A bordo de un Dodge Dart negro con bandera franquista viaja Adolfo Suárez. Es julio de 1976 y acaba de ser ungido por el rey Juan Carlos como presidente del Gobierno. Tiene el poder teórico pero se mueve entre dos mundos enfrentados.
Por un lado, el bunker. Le ven demasiado joven pero confían en que no les traicione. Por otro lado, la sociedad española, a quien un falangista de presidente le sabe a lo de siempre. Con el tiempo, todos comprenderán sus errores de apreciación.
Torcuato Fernández de Miranda anuncia el debate de la primera gran apuesta de Suárez: La Ley de la Reforma política. En el estrado, Blas Piñar se enciende al dictado de su mano. El voto es nominal, público y en pie.
El resultado de la votación más importante en España desde 1939 se lee en un castellano que aún distingue la pronunciación de la B y la V. Apoyo mayoritario de las cortes franquistas para una ley clave para el desmontaje de la dictadura. Algunos aplauden porque creen que seguirán mandando. Suárez prefiere cerrar los ojos. Es su primera gran victoria.

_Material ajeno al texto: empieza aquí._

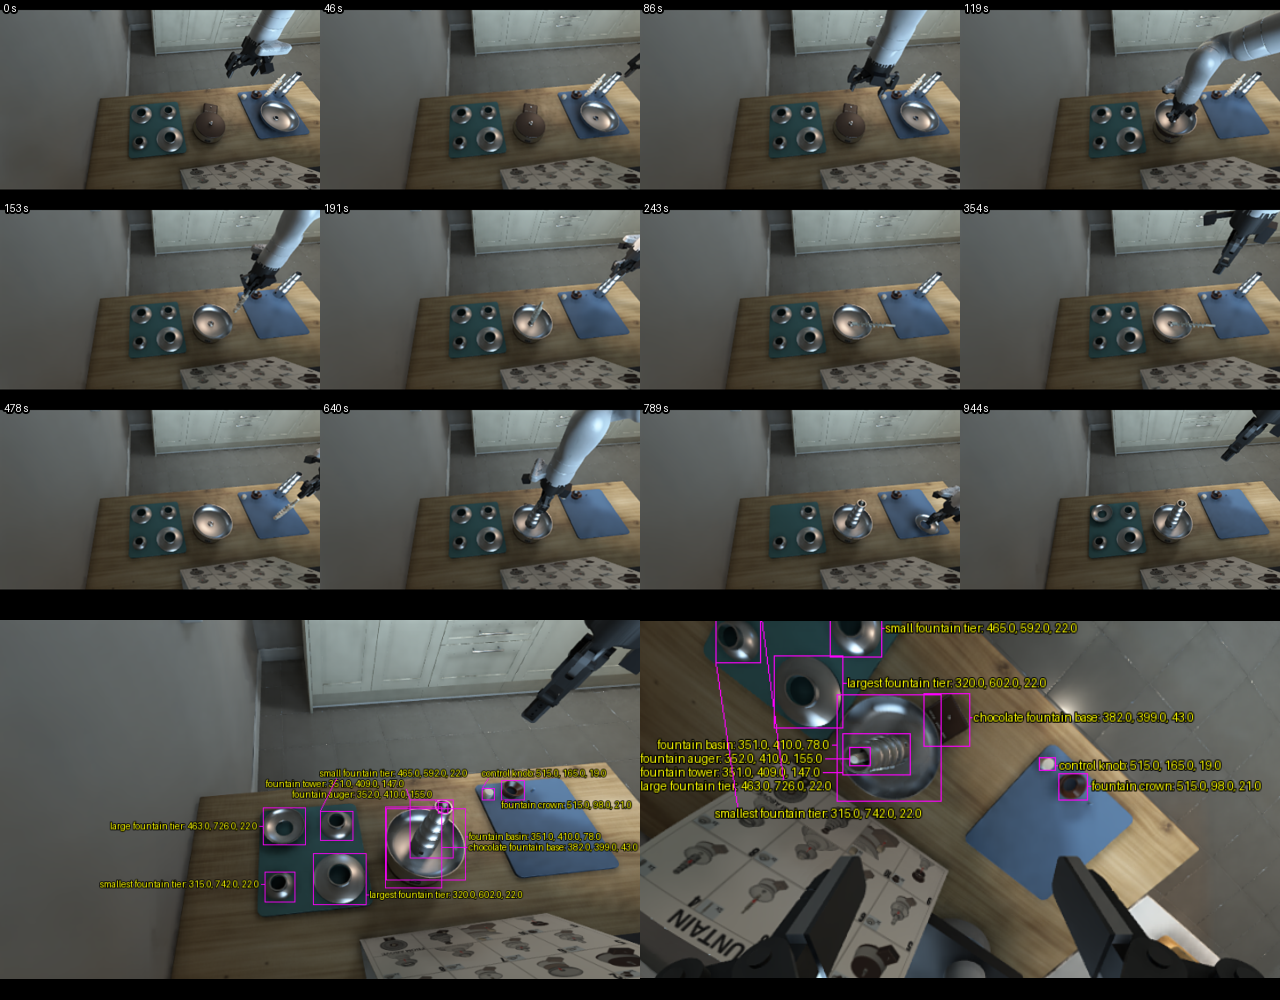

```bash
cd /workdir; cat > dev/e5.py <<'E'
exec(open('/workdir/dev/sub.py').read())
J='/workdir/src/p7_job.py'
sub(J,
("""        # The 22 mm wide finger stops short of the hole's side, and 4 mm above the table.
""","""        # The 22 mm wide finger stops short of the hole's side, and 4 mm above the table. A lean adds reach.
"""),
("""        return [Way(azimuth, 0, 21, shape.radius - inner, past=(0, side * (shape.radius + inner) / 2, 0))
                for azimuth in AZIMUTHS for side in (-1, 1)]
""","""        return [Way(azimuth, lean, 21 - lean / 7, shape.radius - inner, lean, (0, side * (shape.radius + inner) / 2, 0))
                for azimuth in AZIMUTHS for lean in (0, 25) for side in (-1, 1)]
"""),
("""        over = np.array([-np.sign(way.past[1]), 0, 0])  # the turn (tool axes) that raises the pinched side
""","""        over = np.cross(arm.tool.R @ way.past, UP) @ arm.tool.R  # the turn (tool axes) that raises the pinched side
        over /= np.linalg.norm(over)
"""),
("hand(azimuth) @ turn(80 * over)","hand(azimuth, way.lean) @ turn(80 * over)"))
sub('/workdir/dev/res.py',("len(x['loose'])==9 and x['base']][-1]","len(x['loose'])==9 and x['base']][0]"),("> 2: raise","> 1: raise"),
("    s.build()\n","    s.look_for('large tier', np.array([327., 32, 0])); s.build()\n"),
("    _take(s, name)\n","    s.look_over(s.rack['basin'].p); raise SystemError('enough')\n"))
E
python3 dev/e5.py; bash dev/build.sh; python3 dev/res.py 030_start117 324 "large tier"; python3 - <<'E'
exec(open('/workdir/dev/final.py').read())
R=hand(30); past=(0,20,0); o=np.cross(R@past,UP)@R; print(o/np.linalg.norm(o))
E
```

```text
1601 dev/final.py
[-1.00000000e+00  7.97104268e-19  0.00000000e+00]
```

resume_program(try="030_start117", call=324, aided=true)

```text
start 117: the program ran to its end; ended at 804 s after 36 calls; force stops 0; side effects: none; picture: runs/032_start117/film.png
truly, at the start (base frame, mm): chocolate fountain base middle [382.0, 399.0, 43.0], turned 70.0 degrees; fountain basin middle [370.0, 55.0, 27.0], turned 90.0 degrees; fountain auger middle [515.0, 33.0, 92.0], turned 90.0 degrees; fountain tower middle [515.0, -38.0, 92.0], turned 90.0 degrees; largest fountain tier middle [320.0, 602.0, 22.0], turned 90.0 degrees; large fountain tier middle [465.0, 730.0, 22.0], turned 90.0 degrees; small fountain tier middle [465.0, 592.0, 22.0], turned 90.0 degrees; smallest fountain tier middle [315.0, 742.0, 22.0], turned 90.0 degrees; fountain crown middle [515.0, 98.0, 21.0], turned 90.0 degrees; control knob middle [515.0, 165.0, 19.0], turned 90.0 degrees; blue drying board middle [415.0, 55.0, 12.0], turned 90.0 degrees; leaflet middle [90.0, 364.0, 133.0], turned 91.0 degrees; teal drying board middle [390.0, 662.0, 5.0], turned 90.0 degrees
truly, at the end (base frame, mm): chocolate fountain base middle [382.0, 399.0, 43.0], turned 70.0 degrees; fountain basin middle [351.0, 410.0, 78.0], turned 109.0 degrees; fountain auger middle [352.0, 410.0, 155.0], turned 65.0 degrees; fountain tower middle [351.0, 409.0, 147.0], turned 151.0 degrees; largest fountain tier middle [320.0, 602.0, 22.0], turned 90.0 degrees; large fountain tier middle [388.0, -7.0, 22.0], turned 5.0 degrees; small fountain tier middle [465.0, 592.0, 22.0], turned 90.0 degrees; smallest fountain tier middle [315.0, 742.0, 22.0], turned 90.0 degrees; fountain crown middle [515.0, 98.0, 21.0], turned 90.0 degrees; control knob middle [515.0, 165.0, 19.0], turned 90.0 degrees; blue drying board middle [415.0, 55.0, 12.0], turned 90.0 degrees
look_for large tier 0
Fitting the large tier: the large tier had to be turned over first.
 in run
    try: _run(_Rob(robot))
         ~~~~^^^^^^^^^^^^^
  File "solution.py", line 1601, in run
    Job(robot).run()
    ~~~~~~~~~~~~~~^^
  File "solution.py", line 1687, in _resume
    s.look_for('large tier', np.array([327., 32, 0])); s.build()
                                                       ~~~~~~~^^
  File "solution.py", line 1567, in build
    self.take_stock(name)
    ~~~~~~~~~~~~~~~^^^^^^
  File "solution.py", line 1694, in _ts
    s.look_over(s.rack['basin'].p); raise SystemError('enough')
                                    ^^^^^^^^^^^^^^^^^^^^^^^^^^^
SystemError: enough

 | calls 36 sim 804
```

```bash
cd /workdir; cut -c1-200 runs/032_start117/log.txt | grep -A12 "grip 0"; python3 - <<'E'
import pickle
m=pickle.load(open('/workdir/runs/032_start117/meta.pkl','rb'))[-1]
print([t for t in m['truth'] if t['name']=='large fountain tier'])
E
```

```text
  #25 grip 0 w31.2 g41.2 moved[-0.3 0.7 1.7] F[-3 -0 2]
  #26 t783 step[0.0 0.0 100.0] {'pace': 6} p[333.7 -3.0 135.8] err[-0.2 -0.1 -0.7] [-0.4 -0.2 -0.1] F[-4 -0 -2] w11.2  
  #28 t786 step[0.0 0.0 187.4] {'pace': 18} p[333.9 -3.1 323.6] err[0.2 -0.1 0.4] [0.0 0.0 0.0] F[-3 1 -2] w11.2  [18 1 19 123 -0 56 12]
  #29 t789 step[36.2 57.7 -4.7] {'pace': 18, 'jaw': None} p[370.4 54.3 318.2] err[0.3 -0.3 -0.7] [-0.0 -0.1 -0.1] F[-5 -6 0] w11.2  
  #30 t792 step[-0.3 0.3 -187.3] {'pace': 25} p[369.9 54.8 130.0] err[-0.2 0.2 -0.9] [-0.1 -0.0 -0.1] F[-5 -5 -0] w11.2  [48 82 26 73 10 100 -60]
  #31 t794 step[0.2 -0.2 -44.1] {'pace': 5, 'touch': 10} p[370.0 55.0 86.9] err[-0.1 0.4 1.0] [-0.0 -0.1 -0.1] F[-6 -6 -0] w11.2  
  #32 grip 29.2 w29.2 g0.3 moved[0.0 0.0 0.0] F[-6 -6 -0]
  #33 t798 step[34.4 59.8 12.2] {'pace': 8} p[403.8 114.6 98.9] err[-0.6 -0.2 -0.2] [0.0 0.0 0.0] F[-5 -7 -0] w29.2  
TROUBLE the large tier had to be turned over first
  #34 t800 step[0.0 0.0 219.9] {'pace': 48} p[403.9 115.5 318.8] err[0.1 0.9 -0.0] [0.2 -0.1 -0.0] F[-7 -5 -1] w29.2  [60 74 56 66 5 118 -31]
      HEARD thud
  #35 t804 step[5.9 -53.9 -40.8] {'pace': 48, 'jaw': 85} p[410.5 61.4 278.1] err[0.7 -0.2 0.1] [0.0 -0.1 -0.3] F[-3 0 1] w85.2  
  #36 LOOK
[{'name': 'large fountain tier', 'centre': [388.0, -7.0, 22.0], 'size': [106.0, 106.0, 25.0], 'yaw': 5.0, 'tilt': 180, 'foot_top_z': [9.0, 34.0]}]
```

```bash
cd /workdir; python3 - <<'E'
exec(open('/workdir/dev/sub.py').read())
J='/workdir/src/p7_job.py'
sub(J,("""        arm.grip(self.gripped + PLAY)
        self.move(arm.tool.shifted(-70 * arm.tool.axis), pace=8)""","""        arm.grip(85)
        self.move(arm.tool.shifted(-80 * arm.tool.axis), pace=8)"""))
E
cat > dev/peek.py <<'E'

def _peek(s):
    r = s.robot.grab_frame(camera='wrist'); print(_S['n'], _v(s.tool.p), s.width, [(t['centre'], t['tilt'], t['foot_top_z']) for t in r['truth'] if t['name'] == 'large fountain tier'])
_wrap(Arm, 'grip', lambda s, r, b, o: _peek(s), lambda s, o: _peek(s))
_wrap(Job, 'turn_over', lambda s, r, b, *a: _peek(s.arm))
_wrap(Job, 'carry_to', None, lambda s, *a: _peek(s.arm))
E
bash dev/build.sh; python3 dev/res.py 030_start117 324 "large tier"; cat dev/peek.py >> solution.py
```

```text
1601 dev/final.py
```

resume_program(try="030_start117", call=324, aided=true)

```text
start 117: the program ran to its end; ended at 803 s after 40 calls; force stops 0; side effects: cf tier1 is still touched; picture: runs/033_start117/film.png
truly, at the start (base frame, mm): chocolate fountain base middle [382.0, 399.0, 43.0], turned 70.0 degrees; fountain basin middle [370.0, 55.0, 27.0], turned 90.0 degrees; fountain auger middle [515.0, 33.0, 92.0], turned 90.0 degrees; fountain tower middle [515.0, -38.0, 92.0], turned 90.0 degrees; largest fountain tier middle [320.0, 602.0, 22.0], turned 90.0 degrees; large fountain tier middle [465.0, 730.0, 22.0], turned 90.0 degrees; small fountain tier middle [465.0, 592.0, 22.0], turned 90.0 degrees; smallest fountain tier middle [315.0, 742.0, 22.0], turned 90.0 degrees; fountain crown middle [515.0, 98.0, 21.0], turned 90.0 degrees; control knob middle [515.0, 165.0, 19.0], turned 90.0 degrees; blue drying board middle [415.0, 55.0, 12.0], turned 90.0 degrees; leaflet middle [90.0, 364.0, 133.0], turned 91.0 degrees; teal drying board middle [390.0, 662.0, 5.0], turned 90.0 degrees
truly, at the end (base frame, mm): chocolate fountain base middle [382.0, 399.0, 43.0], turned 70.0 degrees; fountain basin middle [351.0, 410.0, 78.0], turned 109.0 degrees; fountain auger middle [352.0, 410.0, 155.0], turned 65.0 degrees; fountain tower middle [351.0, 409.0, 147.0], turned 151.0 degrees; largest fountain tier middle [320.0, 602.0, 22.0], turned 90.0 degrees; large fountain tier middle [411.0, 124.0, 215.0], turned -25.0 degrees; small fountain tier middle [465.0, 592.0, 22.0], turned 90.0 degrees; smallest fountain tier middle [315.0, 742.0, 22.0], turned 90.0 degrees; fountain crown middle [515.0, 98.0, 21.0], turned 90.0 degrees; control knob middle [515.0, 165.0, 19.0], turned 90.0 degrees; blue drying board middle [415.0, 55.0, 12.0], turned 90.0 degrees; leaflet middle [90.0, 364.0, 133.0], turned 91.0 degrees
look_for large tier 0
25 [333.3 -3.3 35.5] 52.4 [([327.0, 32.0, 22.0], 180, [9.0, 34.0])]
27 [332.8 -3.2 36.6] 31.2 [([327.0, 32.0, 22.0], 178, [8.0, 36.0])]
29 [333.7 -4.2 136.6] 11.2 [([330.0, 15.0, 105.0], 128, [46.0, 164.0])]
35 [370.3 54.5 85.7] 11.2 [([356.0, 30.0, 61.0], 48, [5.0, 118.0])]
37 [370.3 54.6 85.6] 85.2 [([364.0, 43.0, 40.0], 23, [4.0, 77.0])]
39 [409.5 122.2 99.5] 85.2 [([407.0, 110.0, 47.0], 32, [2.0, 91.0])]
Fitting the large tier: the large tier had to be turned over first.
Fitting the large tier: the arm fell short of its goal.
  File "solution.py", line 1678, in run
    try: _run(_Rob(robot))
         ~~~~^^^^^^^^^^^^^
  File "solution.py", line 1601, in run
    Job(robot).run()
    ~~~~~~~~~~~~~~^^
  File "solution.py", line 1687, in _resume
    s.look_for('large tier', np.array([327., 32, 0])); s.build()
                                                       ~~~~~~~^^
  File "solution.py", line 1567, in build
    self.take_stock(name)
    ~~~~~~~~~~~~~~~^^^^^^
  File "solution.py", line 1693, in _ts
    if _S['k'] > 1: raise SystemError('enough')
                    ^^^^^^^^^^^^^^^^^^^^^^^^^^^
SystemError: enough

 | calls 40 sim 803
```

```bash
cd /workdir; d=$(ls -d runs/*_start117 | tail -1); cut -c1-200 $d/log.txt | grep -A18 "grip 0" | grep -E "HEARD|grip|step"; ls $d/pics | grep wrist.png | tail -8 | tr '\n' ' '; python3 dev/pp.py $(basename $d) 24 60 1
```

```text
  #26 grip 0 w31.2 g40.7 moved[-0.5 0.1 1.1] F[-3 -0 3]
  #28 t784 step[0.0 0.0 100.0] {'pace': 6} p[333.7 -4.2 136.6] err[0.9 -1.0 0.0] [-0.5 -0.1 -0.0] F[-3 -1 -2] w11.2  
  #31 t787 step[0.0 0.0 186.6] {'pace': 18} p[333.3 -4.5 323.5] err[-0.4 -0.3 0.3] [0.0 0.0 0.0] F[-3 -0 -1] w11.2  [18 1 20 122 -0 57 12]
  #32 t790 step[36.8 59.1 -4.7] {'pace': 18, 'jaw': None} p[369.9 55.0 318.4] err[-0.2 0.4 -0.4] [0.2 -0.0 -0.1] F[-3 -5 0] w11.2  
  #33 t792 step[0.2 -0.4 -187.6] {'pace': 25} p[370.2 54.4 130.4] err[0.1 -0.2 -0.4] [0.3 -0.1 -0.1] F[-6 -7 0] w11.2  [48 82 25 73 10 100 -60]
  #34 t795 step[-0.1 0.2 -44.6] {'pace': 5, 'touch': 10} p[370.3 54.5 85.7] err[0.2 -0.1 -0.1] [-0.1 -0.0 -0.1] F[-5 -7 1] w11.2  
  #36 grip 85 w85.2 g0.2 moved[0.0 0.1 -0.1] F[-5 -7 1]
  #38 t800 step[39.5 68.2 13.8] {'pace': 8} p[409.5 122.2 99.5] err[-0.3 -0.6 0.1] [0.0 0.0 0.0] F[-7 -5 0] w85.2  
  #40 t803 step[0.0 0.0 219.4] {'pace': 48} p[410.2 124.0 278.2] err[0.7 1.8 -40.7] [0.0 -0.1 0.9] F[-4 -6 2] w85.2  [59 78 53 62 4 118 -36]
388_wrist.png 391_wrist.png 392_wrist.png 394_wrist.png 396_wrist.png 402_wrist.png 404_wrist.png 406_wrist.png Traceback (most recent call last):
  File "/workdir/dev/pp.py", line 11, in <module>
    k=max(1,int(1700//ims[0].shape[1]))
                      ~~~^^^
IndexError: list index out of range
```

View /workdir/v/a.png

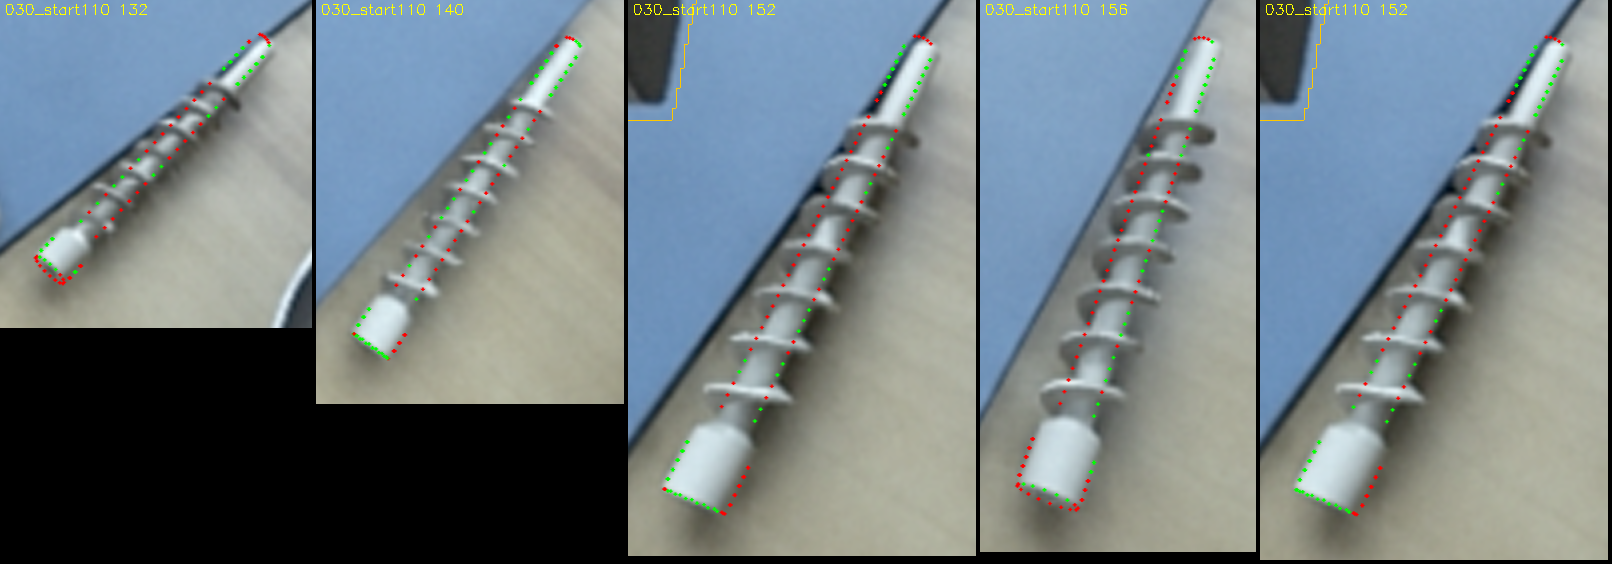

Un mes después la tele anima a votar en referéndum esa Ley de la Reforma Política. A Suárez le secan el sudor antes de su discurso pidiendo el sí. Tres de cada cuatro españoles vota sí en urnas de madera. En la calle, los GRAPO secuestran, ETA asesina, y la extrema derecha asesina. Pese a todo, España sigue avanzando.
Las cortes aprueban una ley que permite que si te llamas Joan, en el registro civil ponga Joan y no Juan. El presidente prepara el terreno para unas elecciones democráticas pero sabe que para lograrlo todos los partidos deben estar representados.
La España de peineta y mantilla mira embelesada procesiones del viernes santo como esta de Baeza, grabada en ‘Super 8’. Al día siguiente, Suárez pone en marcha su maniobra más arriesgada: El Partido Comunista se legaliza.
Como la voz del locutor, los españoles tiemblan ante la noticia. La ultra derecha señala a Suárez como traidor. El ministro de la Marina dimite. El Ejército hierve. Pero Suárez cuenta a su lado con el hombre encargado de apaciguar a los mandos militares: el teniente general Gutiérrez Mellado.